Pendidikan Tidak Relevan dengan Kebutuhan Bangsa
Kurikulum berubah-ubah mengikuti menteri, bukan mengikuti arah peradaban. Lulusan perguruan tinggi bingung cari kerja, lulusan SMK tidak siap kerja, dan pendidikan karakter menjadi jargon kosong. Sistem pendidikan kita tidak punya peta jalan yang menyatu dengan strategi kebangsaan. Padahal, pendidikan seharusnya mencetak manusia yang mengerti negaranya, bukan hanya mengejar ranking PISA (Programme for International Student Assessment).
Struktur Ketatanegaraan Gagal Melindungi Pendidikan dari Kepentingan (kejahatan) Politik
Kesalahan terbesar kita adalah menempatkan pendidikan di bawah kendali (kejahatan) politik jangka pendek. Menteri berganti, kebijakan berubah. Kepala daerah ikut mencampuri urusan teknis pendidikan. Bahkan dunia pendidikan tidak diberi otonomi untuk tumbuh sebagai institusi budaya bangsa.

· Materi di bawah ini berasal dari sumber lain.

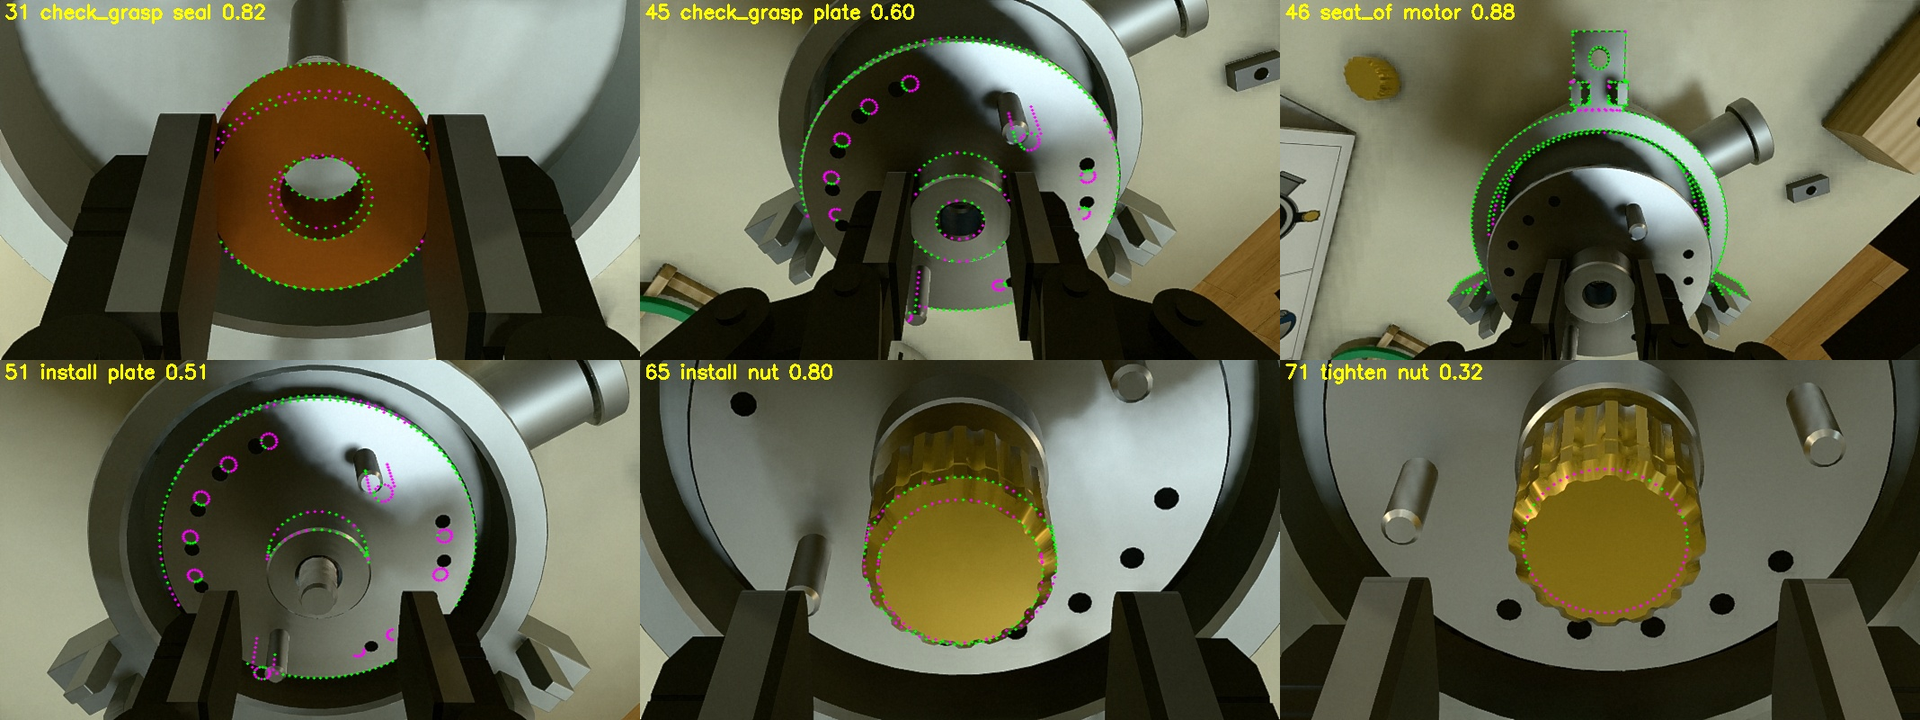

Ini semua karena struktur ketatanegaraan tidak memiliki konsep yang jelas tentang kedaulatan pendidikan. Pendidikan hanya dianggap sektor, bukan pilar peradaban. Padahal dalam banyak negara maju, pendidikan dikelola oleh lembaga khusus yang otonom, independen, dan hanya tunduk pada konstitusi kebudayaan.
Solusi: Pendidikan Harus Kembali Menjadi Urusan Negara, Bukan Pemerintah
Sudah saatnya kita memisahkan antara negara dan pemerintah dalam urusan pendidikan. Negara harus menetapkan ideologi pendidikan nasional yang tidak bisa diubah oleh kepentingan partai atau menteri. Pemerintah cukup sebagai pelaksana.
Kita juga harus memiliki:
- Majelis Pendidikan Nasional yang bersifat konstitusional, bukan administratif.
- Desentralisasi pendidikan berbasis budaya lokal, agar kurikulum tidak terpusat tapi tetap dalam bingkai Pancasila.
- Pendidikan karakter berbasis integritas, bukan sekadar moralitas kosong.
Penutup: Pendidikan Bukan Proyek, Tapi Takdir Peradaban
Jika negara terus menjadikan pendidikan sebagai bagian dari mekanisme birokrasi dan bukan sebagai jantung kebudayaan nasional, maka generasi emas 2045 hanyalah mimpi kosong.
Dan bila pendidikan terus ditundukkan oleh struktur ketatanegaraan yang keliru, maka jangan salahkan anak bangsa ketika mereka kehilangan jati diri, kehilangan daya saing, dan kehilangan semangat untuk membangun bangsanya sendiri.
Negara besar dibangun oleh sistem pendidikan yang besar. Tapi sistem pendidikan tidak akan pernah besar jika struktur negara rusak.